[Japan In-depth編集部]【“人と動物との共生”を目指して】~市民・行政・政治の連携の重要性~
Japan In-depth 編集部(Satomi)
2012年に動物愛護法が改正されてから3年が経ったが、ペットに対する飼育放棄や野良猫や野良犬に関する問題は解決を見ていない。毎年10万頭以上の犬猫の殺処分の問題も依然として存在している。また、東日本大震災時以降、ペットの“同行避難”が多くの自治体でガイドラインとなっていたにもかかわらず、今回の台風18号被害において避難所におけるペット受け入れ拒否が問題となるなど、動物と人間の共生は様々な問題を提起している。

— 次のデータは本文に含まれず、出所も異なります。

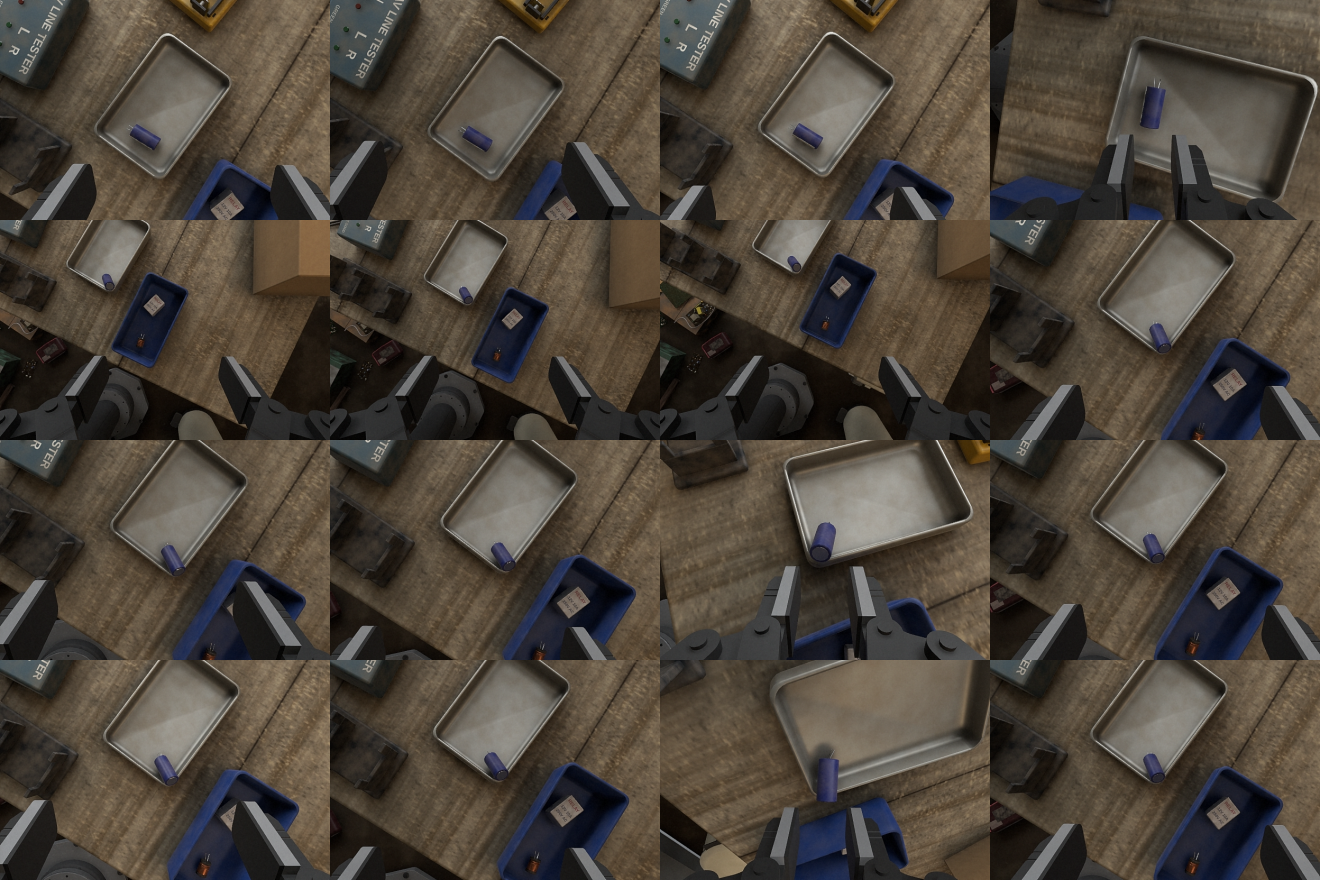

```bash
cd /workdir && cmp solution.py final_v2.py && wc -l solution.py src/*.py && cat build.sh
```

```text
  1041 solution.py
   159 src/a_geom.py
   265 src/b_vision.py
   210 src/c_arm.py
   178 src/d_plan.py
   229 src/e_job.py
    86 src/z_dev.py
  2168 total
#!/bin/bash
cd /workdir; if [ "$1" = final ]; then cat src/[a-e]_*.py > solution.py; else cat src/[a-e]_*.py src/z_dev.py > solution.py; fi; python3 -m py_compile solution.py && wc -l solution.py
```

ペットの殺処分には、行政も取り組んでいるが、住民のボランティア活動に頼っている部分も大きく、依然として解決には程遠いのが現実だ。背景には、動物に対する無関心や、市民に情報が行き渡っていないことがある。
こうした中、少しでも多くの人に動物愛護の問題を知ってもらおうと、12日、埼玉県朝霞市で人と動物との共生を目指し、チャリティー・イベントが開催された。
音楽を通じて動物への想いや感謝を伝えたいというシンガーソングライターのshinoさんやさくまひできさん、ピアニストの山地真美さんらがライブを行った他、参議院議員である山田太郎氏や埼玉県各市の市議会議員、県の職員らも参加、動物愛護に関する問題について市民と意見交換した。
保護猫のための猫カフェを運営する梅田達也さんは、飼い主のいない猫を増やさず地域で管理する「地域猫活動」の重要性を強調した。特に、「TNR活動(T:トラップ 捕獲器で野良猫を捕獲、N:ニューター 不妊・去勢手術をすること、R:リターン 元の生活場所に戻すこと)」に1人でも多くの住民が関わることで、猫の殺処分を劇的に減らすことができると訴えた。また、生体販売業者から安易にペットを購入することが、結果としてペットの殺処分に繋がると述べた。
山田議員は、イノシシ、シカなど鳥獣が数十万頭単位で殺処分されている実態を紹介、ペットだけでなく広く動物と人間の共生について考えるよう訴えた。また、生体販売業者がペットを大量生産し、病気になったりして売り物にならない動物を大量廃棄している実態を赤裸々に紹介した。
また、市議会議員らによるパネルディスカッションでは「防災とペット」や「行政とボランティアの連携」などの問題が議論された。市民からは、一部のボランティアだけに頼っている「地域猫活動」の現状について懸念が示され、行政の取り組みが不十分であるとの指摘が出た。また、生き物を大切にする教育を子供たちにすべきではないか、などの意見も出た。こうした問題についての啓発に向け、自治体と政治家、市民の連携の重要性が参加者の間に共有された。
犬と猫、およそ2000万頭がペットとして飼われている日本。「動物と人間との共生」の問題は複雑多岐にわたっており、簡単に解決はしない。そうした中、私たちが出来ることは何か、考えさせられる一日となった。
*写真:ライブ・トークイベント「犬や猫の殺処分ゼロと、人と動物との共生を目指してライブ&トーク We’re all friends!」出席のアーティストと埼玉県の市議会議員、県職員ら。